Proyek baru saja dimulai dan Arsya masih terus mempelajari konsep pembangunan jalan tol itu sebagai penyesuaian data untuk menentukan alat berat yang dibutuhkan. Juga memikirkan risiko jika alat berat yang direncanakan terkendala, perusahaannya harus menyediakan alternatif. Sebagai perusahaan manufaktur yang sudah dikenal namanya, tentu saja Arsya tak ingin PT. Vibrant Indo Manufacture salah perhitungan.

“Pak, ada tamu yang ingin bertemu. Namanya Pak Derry Laksmana.” Sekretaris Arsya menelepon.

Arsya berdecak pelan, namun ia tetap mempersilakan tamunya masuk. Sebenarnya Arsya sedang tak ingin diganggu karena banyaknya pekerjaan. Ia bahkan tak berniat makan siang. Namun ia segan menolak tamunya karena Derry Laksmana adalah juga kerabat dari ibunya sekaligus ayah dari Delisha. Arsya tersenyum tipis ketika pria paruh baya itu memasuki ruangannya. Ia mempersilakan Derry duduk dengan isyarat tangan.

“Sepertinya saya mengganggu kamu, Arsya. Kamu terlihat sangat sibuk,” sapa Derry.

“Ya, sedang banyak pekerjaan. Tapi tidak apa-apa, Pak.” Arsya kembali tersenyum.

“Masih saja kamu panggil saya Bapak. Panggil saja Om atau kalau kamu mau memanggil saya Papa seperti Delisha juga tidak apa-apa.” Derry berusaha terlihat akrab untuk mencairkan suasana.

Arsya tertawa kecil. “Baik, Om Derry. Ada yang saya bisa bantu, Om? Sepertinya Om ada perlu sehingga menyempatkan diri singgah ke sini di hari kerja.”

Derry berdehem. “Ya, memang ada perlu. Ada hal yang ingin saya bicarakan tapi bukan tentang pekerjaan.”

“Lalu?” Arsya mengernyit.

“Tentang Delisha.”

“Ada apa dengan Delisha?” tanya Arsya sambil kembali menatap layar laptopnya.

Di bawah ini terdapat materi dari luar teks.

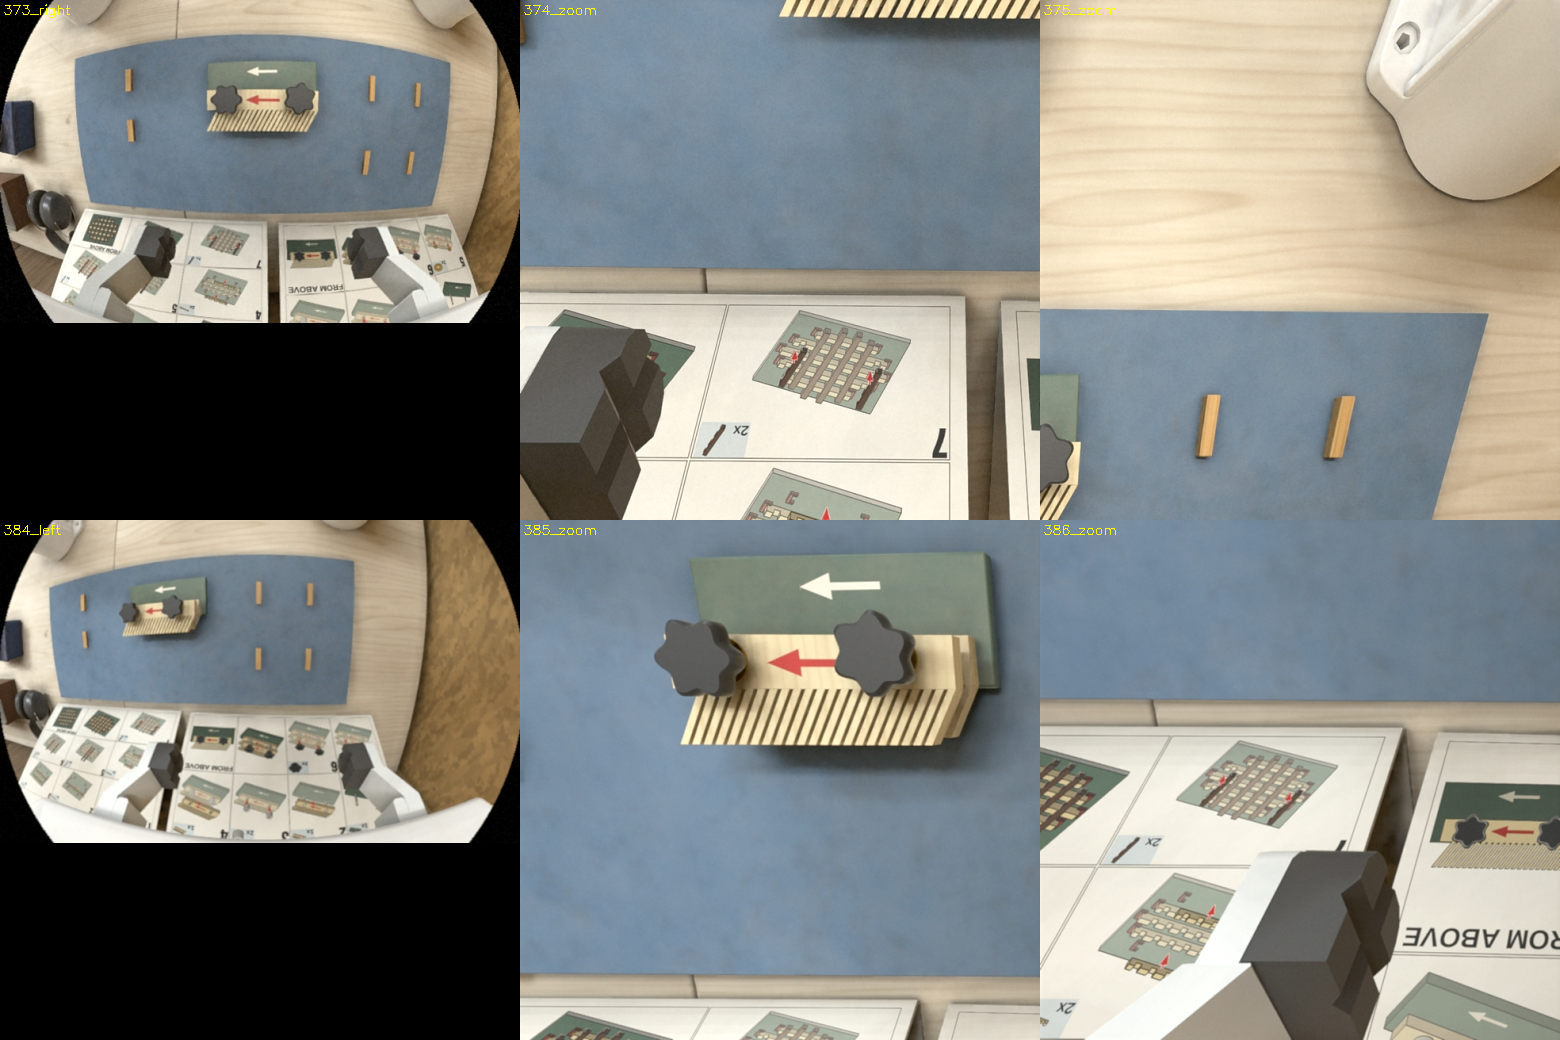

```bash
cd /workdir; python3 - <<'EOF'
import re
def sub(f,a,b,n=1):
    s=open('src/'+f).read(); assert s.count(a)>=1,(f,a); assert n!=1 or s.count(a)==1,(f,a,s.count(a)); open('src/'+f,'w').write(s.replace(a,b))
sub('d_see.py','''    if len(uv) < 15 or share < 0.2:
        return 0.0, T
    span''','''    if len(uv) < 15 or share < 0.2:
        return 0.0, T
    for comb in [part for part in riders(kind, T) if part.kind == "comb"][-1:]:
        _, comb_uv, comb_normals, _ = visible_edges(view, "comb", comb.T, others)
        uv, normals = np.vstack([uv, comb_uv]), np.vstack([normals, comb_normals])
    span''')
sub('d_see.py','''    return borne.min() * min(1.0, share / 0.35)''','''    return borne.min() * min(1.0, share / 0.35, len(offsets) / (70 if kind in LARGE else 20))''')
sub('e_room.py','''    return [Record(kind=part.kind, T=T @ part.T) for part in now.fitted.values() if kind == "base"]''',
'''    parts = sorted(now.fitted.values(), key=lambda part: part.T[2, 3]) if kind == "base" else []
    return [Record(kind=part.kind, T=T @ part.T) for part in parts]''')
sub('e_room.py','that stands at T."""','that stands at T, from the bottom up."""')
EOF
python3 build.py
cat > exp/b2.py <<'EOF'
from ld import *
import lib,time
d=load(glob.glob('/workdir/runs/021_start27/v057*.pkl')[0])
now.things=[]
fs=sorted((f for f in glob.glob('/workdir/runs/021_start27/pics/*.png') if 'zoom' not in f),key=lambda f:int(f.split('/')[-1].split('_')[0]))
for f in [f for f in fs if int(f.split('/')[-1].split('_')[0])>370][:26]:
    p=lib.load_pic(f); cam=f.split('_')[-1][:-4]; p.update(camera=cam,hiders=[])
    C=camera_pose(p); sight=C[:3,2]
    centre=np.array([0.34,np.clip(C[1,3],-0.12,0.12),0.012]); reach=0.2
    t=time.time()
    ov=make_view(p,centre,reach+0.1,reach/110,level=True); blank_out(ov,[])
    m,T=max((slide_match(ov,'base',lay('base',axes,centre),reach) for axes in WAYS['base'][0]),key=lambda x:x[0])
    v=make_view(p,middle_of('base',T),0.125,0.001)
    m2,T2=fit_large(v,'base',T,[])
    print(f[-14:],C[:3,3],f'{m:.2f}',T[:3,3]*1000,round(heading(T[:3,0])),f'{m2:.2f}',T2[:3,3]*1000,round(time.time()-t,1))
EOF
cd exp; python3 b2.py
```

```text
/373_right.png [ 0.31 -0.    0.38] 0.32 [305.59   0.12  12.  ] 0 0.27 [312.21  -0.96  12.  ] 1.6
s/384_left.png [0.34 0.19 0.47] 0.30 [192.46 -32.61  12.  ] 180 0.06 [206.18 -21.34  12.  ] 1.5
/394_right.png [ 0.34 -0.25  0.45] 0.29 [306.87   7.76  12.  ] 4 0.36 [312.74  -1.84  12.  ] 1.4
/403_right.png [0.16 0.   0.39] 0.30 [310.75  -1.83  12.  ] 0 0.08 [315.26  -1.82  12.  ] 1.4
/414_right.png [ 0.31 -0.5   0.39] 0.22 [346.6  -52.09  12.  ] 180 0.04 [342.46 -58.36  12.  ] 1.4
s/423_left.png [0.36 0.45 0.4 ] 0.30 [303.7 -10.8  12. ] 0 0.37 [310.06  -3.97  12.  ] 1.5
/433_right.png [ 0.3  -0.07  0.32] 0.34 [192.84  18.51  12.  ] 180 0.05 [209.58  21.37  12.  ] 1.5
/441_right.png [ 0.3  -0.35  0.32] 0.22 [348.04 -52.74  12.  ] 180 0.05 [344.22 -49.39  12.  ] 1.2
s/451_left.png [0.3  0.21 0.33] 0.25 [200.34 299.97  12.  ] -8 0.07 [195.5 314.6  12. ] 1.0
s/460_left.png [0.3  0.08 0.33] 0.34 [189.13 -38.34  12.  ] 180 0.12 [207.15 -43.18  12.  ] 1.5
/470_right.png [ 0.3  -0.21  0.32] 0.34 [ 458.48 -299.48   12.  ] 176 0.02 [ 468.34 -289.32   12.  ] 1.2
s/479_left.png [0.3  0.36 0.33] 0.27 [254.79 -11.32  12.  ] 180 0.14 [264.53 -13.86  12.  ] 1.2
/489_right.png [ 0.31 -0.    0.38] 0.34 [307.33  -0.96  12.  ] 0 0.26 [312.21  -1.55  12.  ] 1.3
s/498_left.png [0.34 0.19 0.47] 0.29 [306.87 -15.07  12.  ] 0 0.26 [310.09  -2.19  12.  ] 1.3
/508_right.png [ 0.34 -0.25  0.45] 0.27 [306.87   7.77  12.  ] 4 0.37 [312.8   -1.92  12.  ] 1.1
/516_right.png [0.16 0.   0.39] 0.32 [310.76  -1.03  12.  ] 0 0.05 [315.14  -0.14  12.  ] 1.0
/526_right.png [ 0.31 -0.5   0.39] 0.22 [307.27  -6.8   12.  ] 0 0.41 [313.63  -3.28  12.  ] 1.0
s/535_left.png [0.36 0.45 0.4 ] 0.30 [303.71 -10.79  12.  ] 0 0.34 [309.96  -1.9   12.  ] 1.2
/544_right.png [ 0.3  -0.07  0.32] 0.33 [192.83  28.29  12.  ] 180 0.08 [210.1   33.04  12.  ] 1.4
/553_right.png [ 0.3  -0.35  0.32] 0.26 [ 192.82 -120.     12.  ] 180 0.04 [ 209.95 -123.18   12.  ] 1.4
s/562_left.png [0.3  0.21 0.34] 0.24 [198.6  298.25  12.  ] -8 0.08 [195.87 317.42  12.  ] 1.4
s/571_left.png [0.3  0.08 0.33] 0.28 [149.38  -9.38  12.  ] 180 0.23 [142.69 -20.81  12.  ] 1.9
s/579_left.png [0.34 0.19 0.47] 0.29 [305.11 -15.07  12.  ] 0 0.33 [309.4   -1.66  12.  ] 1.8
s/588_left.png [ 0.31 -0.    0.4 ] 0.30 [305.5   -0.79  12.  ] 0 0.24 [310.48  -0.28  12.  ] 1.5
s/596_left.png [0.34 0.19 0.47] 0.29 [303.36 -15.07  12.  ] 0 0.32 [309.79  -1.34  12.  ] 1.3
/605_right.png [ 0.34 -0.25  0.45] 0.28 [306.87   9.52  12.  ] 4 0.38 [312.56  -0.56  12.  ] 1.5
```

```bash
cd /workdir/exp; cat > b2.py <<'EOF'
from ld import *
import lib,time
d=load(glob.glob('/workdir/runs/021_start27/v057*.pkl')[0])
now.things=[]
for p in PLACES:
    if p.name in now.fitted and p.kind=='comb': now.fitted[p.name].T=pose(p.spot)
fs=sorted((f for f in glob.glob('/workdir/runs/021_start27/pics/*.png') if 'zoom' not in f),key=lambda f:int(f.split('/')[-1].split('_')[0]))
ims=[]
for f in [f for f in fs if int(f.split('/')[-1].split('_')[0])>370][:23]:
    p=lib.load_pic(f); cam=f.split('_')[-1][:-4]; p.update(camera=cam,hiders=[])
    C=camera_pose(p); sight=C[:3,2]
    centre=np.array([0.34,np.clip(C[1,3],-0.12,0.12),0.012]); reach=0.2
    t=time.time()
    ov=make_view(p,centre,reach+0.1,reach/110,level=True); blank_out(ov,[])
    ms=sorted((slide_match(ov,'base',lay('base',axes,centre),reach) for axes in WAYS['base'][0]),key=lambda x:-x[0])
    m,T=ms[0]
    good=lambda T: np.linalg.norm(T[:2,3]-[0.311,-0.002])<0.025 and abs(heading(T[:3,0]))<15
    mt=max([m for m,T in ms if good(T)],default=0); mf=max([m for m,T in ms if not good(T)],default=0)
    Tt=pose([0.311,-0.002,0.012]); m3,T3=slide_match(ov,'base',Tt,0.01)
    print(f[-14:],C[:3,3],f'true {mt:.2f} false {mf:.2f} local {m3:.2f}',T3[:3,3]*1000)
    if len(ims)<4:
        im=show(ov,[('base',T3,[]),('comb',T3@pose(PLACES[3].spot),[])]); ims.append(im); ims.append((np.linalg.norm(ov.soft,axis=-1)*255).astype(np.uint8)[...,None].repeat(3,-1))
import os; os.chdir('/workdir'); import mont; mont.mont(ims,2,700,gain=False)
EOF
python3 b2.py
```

“Delisha bilang kamu menganggap perjodohan masa kecilmu dengannya hanya gurauan.”

Mendengar itu, Arsya menoleh. Namun dia tak mengatakan apa-apa. Apa perlu membicarakan hal-hal pribadi di kantor? Lagi pula itu pembicaraannya dengan Delisha, pembicaraan anak muda. Kenapa pula Derry mencampurinya

“Delisha bersedih karena kamu mengatakan hal itu, menolak untuk menjalin hubungan dengannya, juga karena kamu bersikap dingin padanya. Dia sangat menyukaimu, Arsya. Meski banyak lelaki yang menginginkannya, dia tetap memilih kamu,” lanjut Derry.

Tak tahu harus menjawab apa, Arsya masih dalam kediamannya.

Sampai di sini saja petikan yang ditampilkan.